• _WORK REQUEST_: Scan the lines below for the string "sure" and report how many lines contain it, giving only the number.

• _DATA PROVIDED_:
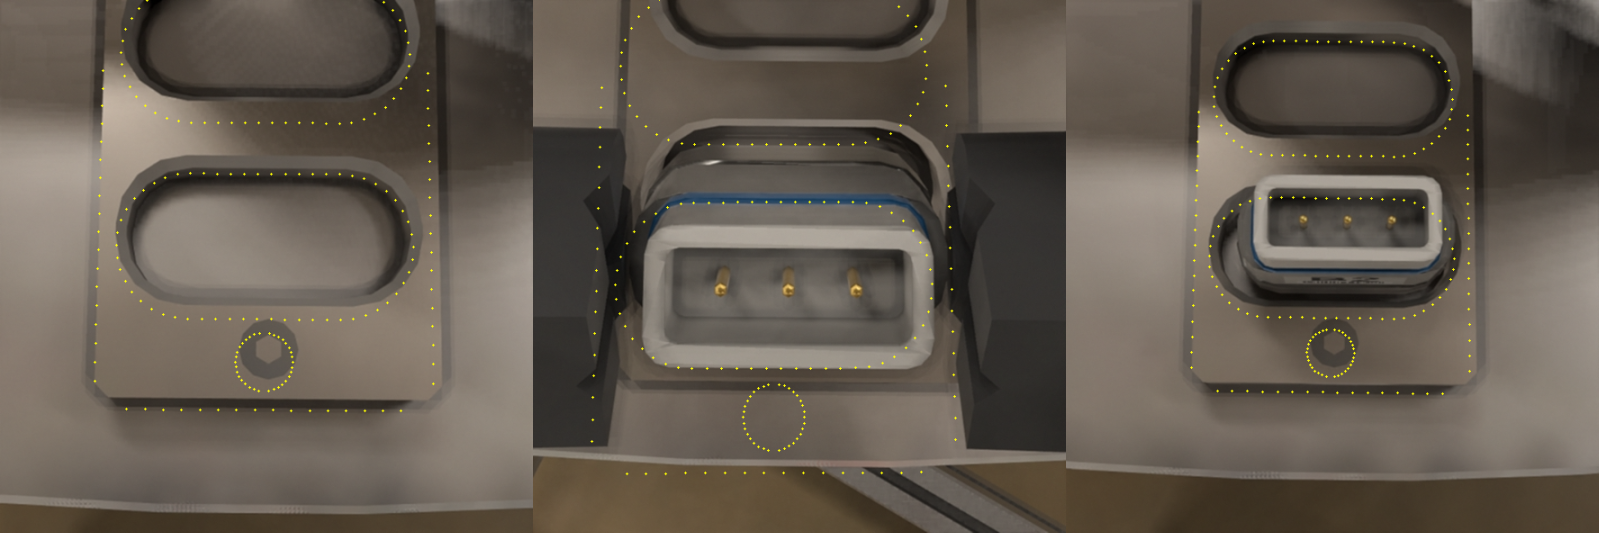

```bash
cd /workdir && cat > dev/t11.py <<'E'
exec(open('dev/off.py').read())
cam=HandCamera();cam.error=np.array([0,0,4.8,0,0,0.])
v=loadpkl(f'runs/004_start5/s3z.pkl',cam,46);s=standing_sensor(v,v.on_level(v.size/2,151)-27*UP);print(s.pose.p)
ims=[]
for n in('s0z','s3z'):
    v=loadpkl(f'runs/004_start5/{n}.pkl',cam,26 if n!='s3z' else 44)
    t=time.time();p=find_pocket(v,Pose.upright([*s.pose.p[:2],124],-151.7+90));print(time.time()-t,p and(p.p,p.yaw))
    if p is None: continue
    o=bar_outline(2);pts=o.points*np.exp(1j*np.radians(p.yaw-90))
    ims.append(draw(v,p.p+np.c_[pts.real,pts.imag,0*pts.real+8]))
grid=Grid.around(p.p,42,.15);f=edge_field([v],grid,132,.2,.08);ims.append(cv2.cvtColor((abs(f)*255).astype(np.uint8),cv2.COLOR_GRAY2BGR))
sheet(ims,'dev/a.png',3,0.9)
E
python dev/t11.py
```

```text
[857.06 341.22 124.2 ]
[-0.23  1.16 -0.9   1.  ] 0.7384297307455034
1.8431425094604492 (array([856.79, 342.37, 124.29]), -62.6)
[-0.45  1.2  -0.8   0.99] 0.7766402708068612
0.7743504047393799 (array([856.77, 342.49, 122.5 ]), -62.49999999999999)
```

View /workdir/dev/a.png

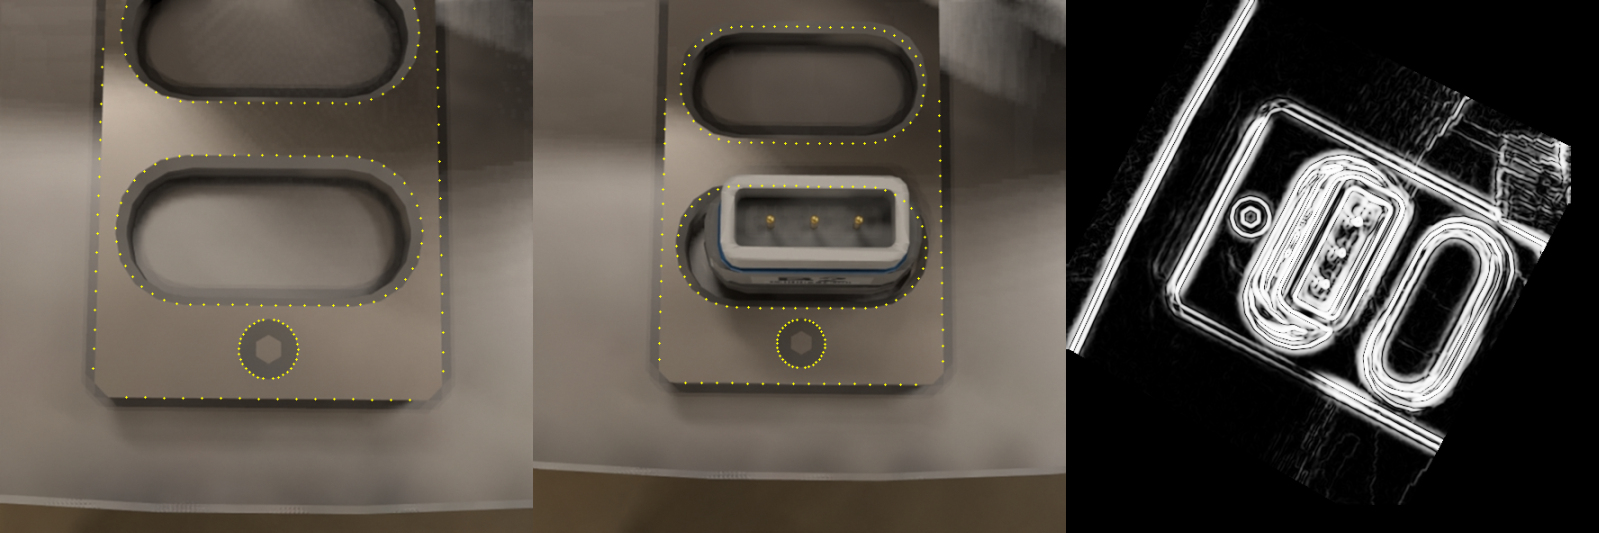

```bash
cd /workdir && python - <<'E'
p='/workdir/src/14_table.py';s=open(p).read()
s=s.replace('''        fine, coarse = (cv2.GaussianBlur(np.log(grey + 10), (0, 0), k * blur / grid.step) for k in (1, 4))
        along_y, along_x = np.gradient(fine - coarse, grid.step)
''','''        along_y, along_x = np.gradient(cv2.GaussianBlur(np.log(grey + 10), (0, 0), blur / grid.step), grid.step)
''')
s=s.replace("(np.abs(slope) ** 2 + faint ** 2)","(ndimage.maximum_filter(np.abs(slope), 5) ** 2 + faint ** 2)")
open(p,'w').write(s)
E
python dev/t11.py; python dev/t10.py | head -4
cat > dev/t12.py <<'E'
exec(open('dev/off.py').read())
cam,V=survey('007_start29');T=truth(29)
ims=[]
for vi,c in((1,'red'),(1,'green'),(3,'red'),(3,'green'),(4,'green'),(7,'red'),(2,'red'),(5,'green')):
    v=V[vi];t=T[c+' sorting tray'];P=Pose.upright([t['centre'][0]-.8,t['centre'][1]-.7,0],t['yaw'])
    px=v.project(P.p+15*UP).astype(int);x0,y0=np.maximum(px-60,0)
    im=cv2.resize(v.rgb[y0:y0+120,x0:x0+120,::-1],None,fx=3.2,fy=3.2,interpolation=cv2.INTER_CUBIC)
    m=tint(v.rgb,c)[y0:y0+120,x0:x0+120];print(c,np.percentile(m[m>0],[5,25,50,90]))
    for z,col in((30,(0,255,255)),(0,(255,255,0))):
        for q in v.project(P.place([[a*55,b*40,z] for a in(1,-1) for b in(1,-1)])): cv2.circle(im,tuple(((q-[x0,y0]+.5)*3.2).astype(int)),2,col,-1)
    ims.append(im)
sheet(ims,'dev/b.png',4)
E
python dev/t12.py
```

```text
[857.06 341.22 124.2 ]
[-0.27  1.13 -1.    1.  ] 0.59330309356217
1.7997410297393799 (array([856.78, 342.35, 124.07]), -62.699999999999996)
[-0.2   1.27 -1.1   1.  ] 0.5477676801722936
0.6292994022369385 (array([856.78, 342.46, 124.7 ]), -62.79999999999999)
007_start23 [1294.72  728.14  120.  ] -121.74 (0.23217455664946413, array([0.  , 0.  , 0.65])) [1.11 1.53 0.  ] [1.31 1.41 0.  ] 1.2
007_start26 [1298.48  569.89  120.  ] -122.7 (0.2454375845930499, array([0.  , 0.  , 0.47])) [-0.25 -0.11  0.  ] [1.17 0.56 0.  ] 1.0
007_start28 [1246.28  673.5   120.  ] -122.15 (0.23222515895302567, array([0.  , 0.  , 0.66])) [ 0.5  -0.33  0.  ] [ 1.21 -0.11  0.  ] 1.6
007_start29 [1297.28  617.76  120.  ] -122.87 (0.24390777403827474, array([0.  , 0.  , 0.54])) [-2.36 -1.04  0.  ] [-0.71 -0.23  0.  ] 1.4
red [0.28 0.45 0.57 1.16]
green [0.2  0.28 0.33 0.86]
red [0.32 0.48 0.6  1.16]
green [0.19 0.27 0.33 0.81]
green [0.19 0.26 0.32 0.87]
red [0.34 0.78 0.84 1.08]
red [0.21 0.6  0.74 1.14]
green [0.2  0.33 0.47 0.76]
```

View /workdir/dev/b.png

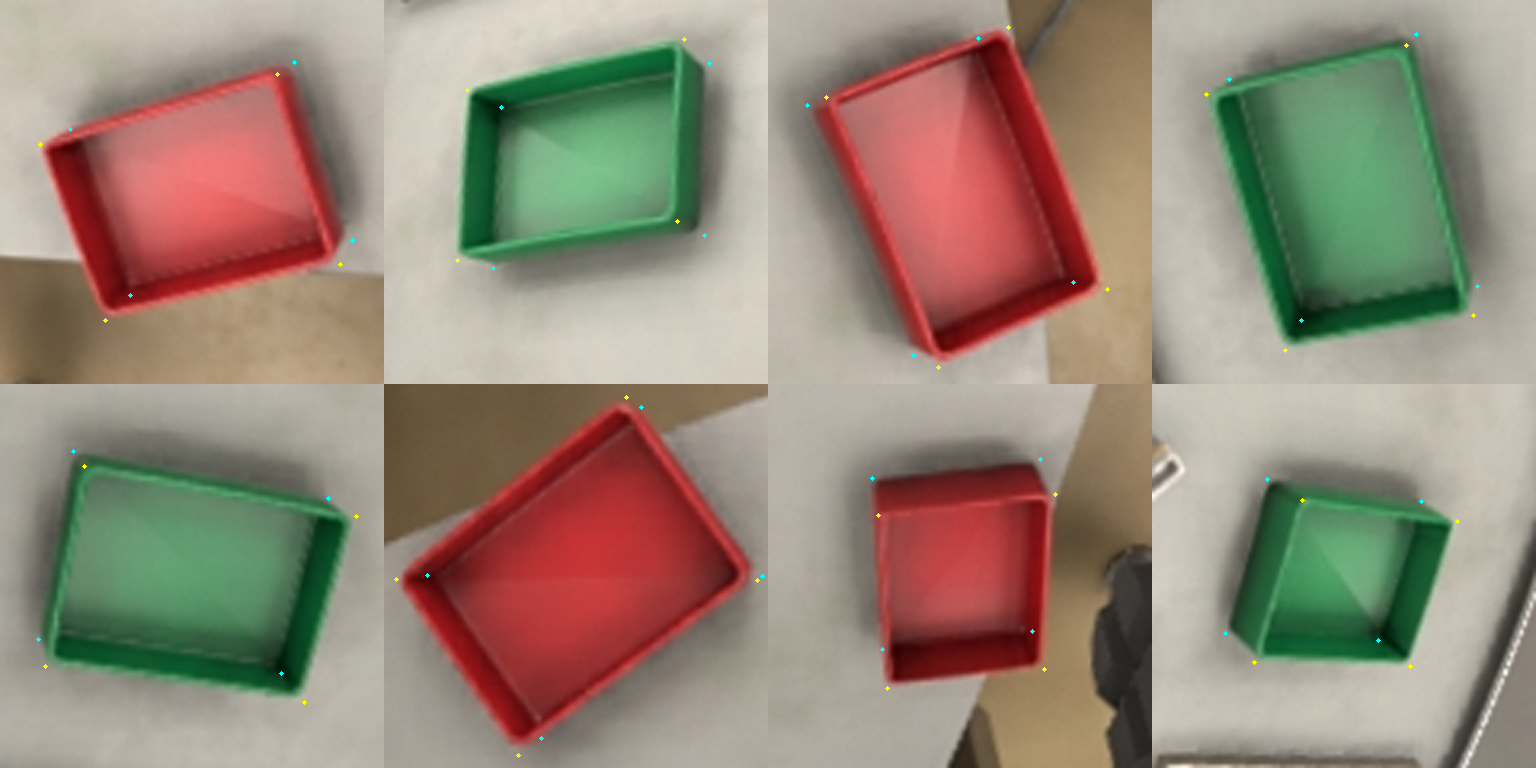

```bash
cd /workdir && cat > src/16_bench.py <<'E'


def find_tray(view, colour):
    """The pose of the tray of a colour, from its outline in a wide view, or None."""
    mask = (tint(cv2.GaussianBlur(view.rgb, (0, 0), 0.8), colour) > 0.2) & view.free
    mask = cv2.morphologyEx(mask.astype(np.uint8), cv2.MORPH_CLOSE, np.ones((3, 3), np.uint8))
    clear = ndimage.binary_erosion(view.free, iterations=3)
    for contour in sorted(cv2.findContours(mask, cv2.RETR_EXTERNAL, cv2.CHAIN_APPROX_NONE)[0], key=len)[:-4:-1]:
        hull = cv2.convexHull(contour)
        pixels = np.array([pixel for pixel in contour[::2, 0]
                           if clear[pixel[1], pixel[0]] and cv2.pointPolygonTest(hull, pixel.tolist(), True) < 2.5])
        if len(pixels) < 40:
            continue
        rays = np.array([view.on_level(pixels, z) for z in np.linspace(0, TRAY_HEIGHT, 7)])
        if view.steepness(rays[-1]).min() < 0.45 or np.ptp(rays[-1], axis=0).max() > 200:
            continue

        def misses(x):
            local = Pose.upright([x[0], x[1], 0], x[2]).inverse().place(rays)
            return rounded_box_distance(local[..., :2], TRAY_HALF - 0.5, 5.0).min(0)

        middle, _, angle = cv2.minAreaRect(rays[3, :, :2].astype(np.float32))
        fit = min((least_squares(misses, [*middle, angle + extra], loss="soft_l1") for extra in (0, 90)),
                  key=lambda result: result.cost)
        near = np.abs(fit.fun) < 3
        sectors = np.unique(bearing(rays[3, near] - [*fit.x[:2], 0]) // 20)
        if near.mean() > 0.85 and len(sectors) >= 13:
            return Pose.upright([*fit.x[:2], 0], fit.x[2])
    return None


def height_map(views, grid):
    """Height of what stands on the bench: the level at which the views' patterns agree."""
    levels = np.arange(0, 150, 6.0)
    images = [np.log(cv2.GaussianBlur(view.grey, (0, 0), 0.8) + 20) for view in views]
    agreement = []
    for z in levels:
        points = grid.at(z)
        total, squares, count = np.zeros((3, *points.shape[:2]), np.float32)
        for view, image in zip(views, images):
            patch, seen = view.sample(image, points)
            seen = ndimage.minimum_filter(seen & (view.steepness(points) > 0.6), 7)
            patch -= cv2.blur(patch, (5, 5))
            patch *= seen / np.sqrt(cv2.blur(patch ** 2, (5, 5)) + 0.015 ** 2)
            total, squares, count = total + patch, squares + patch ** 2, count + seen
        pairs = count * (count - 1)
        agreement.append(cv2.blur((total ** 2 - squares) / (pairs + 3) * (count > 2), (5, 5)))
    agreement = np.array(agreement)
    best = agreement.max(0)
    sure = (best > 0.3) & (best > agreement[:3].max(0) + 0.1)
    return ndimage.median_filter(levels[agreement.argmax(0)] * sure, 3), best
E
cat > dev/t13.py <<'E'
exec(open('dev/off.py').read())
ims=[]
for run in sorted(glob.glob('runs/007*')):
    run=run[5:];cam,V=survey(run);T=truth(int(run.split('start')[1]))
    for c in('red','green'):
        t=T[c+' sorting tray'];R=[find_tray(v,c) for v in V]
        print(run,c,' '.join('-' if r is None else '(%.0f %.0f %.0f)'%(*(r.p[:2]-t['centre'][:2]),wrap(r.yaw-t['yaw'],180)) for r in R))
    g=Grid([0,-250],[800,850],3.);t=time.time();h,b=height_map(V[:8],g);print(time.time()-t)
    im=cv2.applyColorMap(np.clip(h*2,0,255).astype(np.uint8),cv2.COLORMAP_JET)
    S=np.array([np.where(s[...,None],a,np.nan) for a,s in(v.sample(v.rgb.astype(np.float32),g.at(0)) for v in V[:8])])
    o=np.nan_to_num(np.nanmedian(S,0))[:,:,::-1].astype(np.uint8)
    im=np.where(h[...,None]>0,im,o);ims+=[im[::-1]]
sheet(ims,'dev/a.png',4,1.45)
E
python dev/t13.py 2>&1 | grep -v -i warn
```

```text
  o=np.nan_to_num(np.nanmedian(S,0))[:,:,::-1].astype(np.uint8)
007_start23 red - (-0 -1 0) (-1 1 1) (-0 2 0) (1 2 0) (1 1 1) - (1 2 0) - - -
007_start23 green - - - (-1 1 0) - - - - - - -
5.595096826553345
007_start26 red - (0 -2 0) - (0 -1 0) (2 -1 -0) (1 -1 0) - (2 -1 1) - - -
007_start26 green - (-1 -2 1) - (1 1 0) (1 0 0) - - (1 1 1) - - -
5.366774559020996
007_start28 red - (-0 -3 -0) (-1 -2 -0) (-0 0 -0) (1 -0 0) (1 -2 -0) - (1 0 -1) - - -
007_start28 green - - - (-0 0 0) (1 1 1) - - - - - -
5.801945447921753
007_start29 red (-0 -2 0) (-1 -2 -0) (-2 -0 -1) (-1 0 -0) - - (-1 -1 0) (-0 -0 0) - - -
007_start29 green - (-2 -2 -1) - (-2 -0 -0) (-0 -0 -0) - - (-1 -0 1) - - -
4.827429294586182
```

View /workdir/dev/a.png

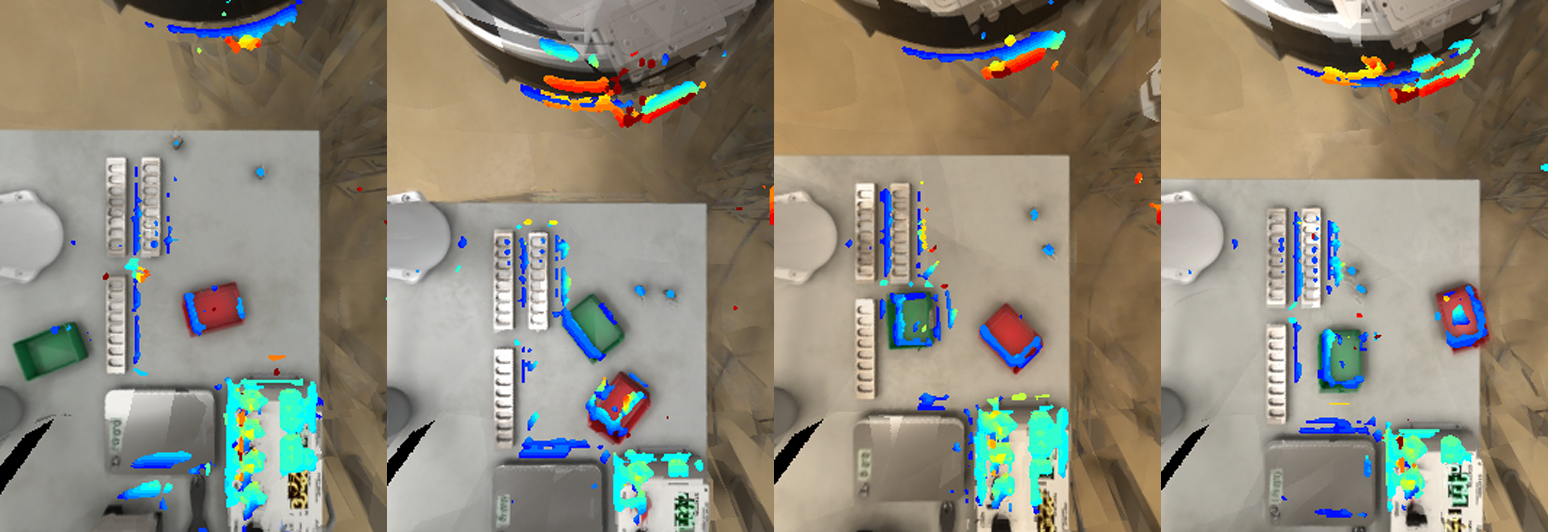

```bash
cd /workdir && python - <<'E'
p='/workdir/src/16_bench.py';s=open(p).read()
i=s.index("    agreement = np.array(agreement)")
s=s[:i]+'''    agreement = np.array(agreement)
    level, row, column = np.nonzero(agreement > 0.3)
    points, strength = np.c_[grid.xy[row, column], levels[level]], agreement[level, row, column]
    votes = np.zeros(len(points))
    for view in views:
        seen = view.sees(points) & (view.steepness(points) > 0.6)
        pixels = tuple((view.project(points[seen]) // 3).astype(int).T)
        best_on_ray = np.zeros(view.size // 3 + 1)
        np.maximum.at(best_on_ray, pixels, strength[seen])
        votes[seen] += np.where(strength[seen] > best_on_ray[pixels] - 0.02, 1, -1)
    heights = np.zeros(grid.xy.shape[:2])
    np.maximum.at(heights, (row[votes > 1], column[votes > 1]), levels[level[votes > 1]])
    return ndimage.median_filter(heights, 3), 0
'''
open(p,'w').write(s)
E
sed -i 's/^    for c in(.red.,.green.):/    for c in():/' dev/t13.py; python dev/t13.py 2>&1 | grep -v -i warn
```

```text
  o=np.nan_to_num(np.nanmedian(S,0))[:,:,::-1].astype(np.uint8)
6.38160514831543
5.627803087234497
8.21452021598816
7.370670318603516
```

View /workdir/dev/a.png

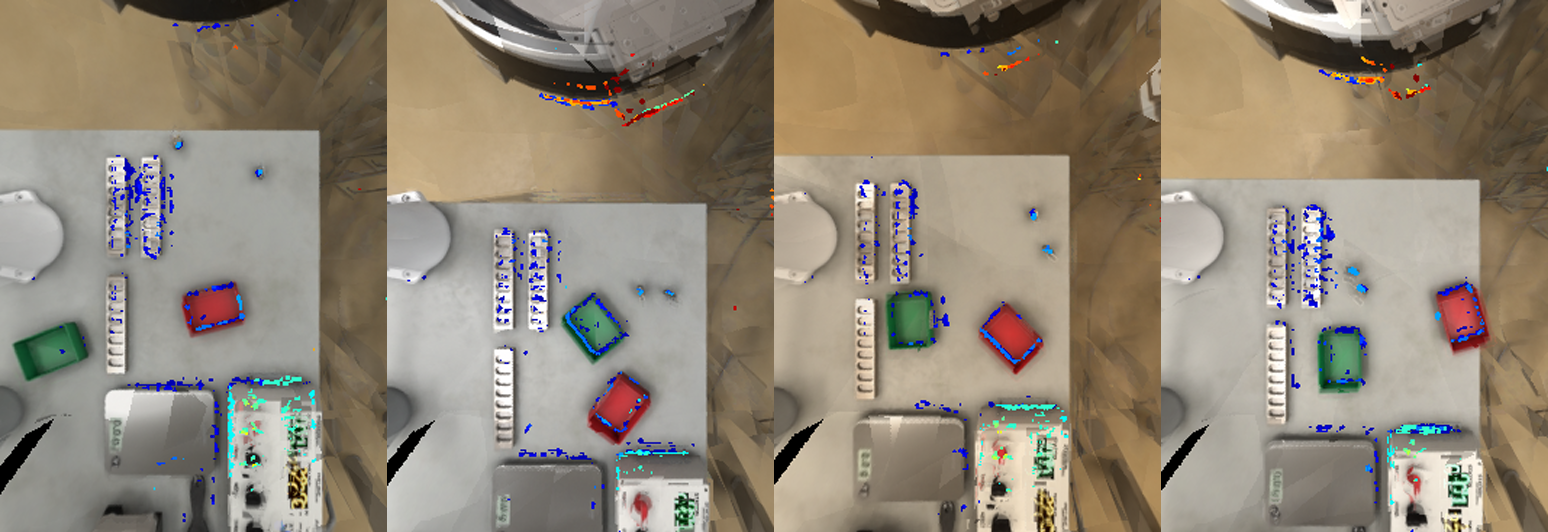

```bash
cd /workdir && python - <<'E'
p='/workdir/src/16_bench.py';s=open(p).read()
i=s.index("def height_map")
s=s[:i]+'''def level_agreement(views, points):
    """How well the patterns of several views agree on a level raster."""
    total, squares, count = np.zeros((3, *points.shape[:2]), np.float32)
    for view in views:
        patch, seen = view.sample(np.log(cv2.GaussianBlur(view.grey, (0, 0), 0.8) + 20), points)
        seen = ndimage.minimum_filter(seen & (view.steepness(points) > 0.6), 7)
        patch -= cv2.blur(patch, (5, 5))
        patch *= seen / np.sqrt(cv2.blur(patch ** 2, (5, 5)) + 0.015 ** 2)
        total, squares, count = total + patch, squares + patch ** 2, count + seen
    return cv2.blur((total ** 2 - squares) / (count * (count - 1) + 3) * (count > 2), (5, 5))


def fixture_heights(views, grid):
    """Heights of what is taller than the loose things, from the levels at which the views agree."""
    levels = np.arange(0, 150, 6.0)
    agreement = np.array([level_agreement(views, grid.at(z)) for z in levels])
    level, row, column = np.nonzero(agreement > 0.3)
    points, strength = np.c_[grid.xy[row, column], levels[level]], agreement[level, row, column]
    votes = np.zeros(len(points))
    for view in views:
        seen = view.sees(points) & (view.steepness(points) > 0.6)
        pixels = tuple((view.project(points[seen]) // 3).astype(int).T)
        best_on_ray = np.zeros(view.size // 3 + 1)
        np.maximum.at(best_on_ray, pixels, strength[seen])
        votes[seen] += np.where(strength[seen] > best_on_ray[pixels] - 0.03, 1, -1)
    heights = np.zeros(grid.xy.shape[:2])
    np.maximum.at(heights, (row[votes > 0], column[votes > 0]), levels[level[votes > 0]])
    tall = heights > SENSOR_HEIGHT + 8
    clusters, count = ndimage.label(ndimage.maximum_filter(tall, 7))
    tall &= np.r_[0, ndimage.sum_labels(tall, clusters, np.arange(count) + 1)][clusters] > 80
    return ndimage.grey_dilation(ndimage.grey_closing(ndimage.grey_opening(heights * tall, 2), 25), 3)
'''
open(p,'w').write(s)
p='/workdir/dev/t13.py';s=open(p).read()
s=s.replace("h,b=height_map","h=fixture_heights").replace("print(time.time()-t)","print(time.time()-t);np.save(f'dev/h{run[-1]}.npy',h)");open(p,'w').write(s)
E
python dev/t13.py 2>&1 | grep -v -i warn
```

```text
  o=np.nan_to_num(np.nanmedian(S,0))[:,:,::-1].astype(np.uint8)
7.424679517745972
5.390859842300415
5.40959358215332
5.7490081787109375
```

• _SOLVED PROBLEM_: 2